As touched on above, I think this applies to all manner of general comforts, especially associated those with thirst, hunger, clothing, luxurious beds, and temperature/environmental control, i.e., what you would be exposed to if you ordained. So, yes, sexual, but inclining towards comfortable touches is subtle, but deep in its implications; as if to say we are deserving of a certain level of comfort to get through the day. For a monastic:

What taints, bhikkhus, should be abandoned by enduring? Here a bhikkhu, reflecting wisely, bears cold and heat, hunger and thirst, and contact with gadflies, mosquitoes, wind, the sun, and creeping things; he endures ill-spoken, unwelcome words and arisen bodily feelings that are painful, racking, sharp, piercing, disagreeable, distressing, and menacing to life. While taints, vexation, and fever might arise in one who does not endure such things, there are no taints, vexation, or fever in one who endures them. These are called the taints that should be abandoned by enduring. -MN 2

…but the laity should also keep in mind their intentions for practice.
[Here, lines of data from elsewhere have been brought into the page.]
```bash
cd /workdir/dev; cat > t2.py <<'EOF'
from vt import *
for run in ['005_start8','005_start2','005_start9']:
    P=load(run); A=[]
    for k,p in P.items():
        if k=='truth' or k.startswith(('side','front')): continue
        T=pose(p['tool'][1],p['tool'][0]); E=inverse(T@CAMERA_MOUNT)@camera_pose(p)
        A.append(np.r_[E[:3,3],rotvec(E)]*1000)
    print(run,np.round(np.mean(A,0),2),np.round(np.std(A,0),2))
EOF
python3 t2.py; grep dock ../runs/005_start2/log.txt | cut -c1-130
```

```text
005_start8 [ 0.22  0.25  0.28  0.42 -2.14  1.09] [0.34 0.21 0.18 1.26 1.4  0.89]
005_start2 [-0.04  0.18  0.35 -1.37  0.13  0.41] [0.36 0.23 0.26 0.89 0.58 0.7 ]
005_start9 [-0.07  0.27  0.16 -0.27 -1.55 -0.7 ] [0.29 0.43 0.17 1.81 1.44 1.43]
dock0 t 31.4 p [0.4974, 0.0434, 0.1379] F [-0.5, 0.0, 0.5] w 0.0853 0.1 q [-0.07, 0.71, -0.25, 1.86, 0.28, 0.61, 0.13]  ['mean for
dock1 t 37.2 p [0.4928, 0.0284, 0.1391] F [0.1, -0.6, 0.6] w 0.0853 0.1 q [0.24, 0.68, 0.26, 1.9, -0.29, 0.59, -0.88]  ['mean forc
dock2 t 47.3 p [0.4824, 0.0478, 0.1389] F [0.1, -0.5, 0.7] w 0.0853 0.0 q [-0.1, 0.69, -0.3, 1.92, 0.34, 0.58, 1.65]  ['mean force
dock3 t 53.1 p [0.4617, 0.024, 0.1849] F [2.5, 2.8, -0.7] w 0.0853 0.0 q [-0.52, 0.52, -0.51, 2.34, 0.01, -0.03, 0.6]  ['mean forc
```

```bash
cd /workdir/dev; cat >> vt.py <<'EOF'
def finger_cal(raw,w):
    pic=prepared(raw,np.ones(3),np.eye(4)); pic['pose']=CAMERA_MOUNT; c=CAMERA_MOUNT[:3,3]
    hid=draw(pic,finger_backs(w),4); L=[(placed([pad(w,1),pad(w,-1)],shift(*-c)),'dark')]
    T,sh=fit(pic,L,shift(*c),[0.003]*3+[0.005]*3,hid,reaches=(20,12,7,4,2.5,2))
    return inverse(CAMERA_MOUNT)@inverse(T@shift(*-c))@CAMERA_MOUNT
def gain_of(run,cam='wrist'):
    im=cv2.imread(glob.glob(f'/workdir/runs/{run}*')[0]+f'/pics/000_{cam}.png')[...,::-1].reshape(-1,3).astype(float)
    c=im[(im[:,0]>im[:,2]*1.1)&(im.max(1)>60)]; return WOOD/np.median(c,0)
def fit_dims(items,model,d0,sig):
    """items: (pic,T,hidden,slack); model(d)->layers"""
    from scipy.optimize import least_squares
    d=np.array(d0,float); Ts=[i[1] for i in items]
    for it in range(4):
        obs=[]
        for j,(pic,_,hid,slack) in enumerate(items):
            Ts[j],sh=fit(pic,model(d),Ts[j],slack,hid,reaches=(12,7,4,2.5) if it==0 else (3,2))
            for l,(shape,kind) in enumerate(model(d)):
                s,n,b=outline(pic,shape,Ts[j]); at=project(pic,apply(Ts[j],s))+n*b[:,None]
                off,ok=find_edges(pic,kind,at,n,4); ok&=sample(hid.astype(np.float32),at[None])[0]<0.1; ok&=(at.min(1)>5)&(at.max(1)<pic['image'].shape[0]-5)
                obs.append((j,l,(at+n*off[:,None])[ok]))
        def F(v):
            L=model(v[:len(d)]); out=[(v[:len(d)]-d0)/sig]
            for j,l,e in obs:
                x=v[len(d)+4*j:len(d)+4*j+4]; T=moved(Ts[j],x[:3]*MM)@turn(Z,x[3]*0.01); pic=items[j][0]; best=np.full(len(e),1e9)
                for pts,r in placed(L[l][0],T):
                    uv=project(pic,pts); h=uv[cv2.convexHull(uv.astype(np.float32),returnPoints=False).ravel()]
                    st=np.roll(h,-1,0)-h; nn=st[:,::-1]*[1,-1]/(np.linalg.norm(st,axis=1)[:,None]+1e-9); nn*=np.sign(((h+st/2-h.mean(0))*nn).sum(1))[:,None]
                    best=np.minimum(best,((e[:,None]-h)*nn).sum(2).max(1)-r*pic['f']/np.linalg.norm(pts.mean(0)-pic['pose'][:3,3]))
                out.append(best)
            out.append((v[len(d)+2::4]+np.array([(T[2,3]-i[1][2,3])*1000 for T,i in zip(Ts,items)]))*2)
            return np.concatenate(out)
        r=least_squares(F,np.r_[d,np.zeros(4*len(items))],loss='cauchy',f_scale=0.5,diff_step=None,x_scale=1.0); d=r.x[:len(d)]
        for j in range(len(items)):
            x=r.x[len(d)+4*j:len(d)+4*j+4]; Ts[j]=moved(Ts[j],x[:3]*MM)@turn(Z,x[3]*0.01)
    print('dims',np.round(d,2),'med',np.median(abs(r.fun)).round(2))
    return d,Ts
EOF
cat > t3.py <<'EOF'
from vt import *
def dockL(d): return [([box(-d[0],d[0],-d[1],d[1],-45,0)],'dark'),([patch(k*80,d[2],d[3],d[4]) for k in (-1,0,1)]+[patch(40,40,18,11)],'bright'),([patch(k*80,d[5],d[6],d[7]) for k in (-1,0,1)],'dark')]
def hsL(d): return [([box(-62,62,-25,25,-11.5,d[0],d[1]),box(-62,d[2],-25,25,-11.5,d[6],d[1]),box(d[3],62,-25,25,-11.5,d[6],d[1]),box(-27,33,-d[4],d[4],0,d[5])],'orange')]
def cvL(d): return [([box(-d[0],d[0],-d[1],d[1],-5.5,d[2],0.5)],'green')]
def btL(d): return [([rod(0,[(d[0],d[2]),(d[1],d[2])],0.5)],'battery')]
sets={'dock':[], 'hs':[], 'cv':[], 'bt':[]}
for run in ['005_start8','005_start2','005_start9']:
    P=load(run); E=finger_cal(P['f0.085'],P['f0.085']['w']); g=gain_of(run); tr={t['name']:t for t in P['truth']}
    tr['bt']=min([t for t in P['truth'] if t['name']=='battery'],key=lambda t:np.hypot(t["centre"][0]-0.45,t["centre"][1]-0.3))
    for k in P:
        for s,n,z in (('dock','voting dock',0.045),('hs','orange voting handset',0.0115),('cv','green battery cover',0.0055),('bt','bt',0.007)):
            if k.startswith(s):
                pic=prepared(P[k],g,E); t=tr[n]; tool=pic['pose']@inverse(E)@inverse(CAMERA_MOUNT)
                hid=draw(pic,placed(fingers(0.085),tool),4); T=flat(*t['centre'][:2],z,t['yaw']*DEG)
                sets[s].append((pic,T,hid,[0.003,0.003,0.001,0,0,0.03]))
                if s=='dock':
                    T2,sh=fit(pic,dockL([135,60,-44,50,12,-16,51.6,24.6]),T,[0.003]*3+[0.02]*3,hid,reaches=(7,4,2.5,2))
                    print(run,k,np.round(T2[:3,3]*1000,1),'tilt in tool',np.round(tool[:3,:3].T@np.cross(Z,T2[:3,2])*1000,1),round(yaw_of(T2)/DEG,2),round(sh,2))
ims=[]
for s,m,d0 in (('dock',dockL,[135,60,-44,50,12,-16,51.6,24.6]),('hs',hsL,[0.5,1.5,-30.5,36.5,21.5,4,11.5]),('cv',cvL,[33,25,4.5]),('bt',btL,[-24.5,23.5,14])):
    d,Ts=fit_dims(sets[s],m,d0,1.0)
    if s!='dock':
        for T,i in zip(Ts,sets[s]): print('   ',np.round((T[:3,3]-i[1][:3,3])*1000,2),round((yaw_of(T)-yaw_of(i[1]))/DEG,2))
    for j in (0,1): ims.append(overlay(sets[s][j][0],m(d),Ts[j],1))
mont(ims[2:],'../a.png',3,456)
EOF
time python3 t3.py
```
To a degree, a lay person is exposed to all manner of potential discomforts throughout the day, and depending upon how serious they are with their practice, should also look to endure them instead of trying to engineer them out of experience. Too often our daily routine is a balancing act of keeping the body satisfied, but the acceptance of that type of lifestyle could prevent us from accessing endurance to the degree where it would be conducive to wisdom. So, yeah a soft bed at night is a relief after a hard day, but (to paraphrase Ajahn Nyanamoli) the sense of entitlement towards relief and comfort is the very same attitude that would incline us towards more serious endeavors into sensuality; so even at that subtle level it may be a major roadblock towards development.

As SN 35.64 says above, the welcoming is already the attitude that it is appropriate to trend in this direction, but if it is bound up with even that subtle delight, suffering will be there.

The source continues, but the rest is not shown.